Publicly listed Bitcoin miners liquidated more than 32,000 BTC in Q1 2026, more than their combined sales across all of 2025. The selling landed as hashprice hovered around ~$33 per PH/s per day, below a ~$35 breakeven level cited for many miners.
Publicly listed Bitcoin mining companies collectively sold more than 32,000 BTC in Q1 2026, with major names including MARA, CleanSpark, Riot, Cango, Core Scientific, and Bitdeer included in the group total. The key point for traders is not the headline number alone. It is the speed of distribution, which can show up as incremental spot supply when liquidity is thin.
The quarter also cleared a stress-era benchmark. Miner sales in Q1 2026 surpassed the 20,000 BTC sold in Q2 2022, a period associated with forced selling during the Terra-Luna-linked bear market. That makes the current quarter a new record for single-quarter BTC miner sales.
Two uncertainties sit under the aggregate figure. The exact total sold across all of 2025 is not specified beyond the statement that Q1 2026 exceeded it, and the methodology does not provide a miner-by-miner breakdown that would clarify how concentrated the selling was.
The selling lines up with a profitability-driven funding squeeze. Hashprice, a miner revenue metric expressed here in dollars per petahash per second per day (PH/s), was under $35 and around ~$33 at publication, per Hashrate Index data.
The ~$35 level is described as breakeven for many miners, particularly fleets running older machines. At ~$33, the same framing implies about 20% of the industry is operating unprofitably. Hashprice has been declining since July 2025, which matters because sustained compression tends to force a choice between raising capital, cutting costs, or selling BTC.
The industry backdrop is also tightening. Rising network hashrate increases competition for block rewards, and reduced block rewards and macro headwinds further pressure margins.
On-chain supply held by miners has been drifting lower into this period. CryptoQuant’s Bitcoin Miner Reserve shows miners held over 1.86 million BTC at the end of 2023 versus about 1.8 million BTC at publication. That trend is consistent with sustained net outflows rather than a one-off quarter of selling.
CoinShares explicitly flagged the next phase of stress risk in its Q1 2026 Bitcoin Mining Report: “We expect further capitulation among higher-cost operators in H1 2026 unless BTC’s price recovers materially.” That puts the focus on whether price and hashprice stabilize fast enough to relieve balance-sheet pressure.

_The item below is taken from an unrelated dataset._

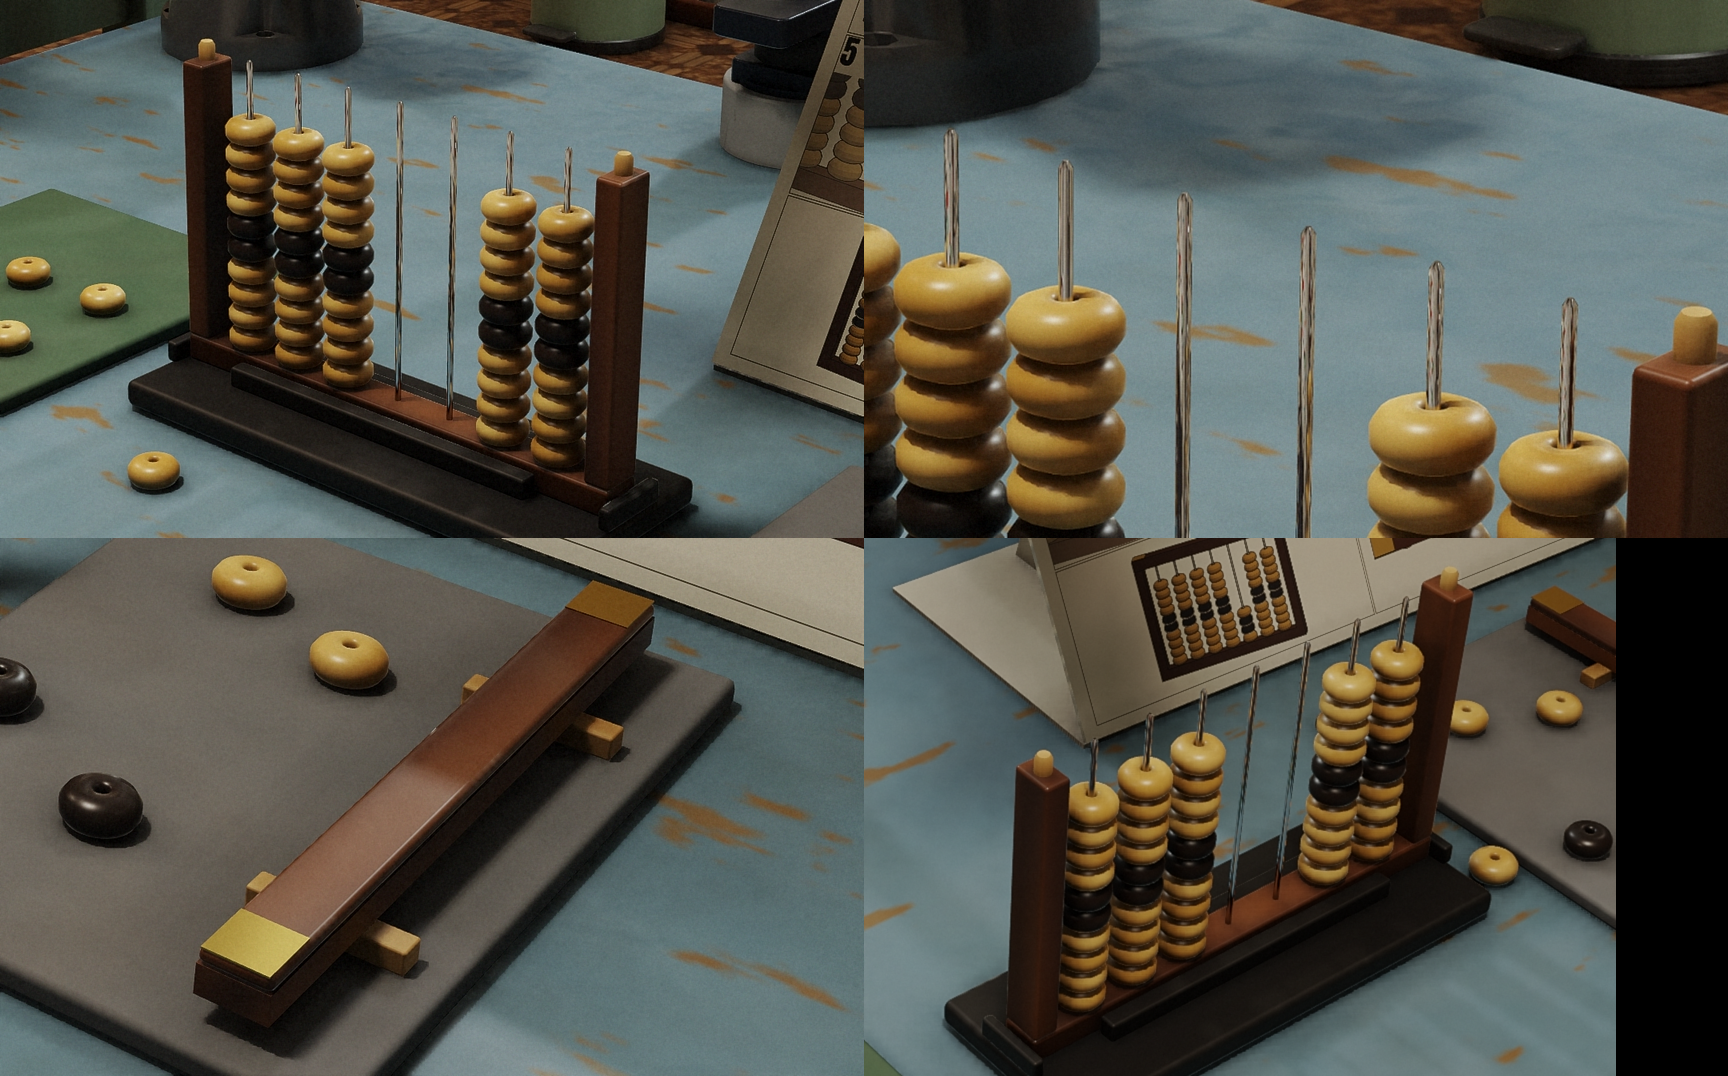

Against that distribution, treasury buyers are signaling the other side of the flow. Strategy’s Michael Saylor posted “Think bigger” on Sunday while sharing the firm’s BTC purchase-history chart, a familiar prelude to additional acquisitions as BTC retreated from a local high of over $73,000 earlier in the week.
The first threshold is hashprice relative to the ~$35 per PH/s per day breakeven level cited for many miners. A reclaim and hold above breakeven would reduce the odds that Q1’s selling pace persists. Staying pinned near ~$33 keeps the industry in a stress regime where forced sellers tend to reappear.
CryptoQuant’s Miner Reserve trend is the second tell. Continued decline from ~1.8 million BTC would confirm ongoing distribution. Stabilization would suggest the Q1 wave was more episodic than structural.
The third signal is whether Strategy follows Saylor’s post with additional disclosed BTC purchases. If those buys materialize, they can partially offset miner-flow supply, at least at the margin.
Finally, CoinShares’ H1 2026 capitulation warning sets a clear scoreboard. Further large quarterly miner sales or other stress indicators among higher-cost operators would validate that capitulation is not finished.
I treat Q1’s 32,000+ BTC liquidation as a market-structure event first and a narrative second. When hashprice sits below the ~$35 breakeven framing and around ~$33, selling becomes less discretionary and more mechanical. That is when miner flow stops being background noise and starts behaving like a supply overhang traders have to price.
The threshold that matters is whether hashprice can reclaim breakeven while miner reserves stop bleeding. If that happens alongside real, disclosed treasury buying, the setup starts to look structural rather than narrative-driven, because the market would be absorbing stress supply without needing a fresh catalyst.

The liquidation beat the prior quarterly peak from Q2 2022 and came as many operators sat near breakeven profitability.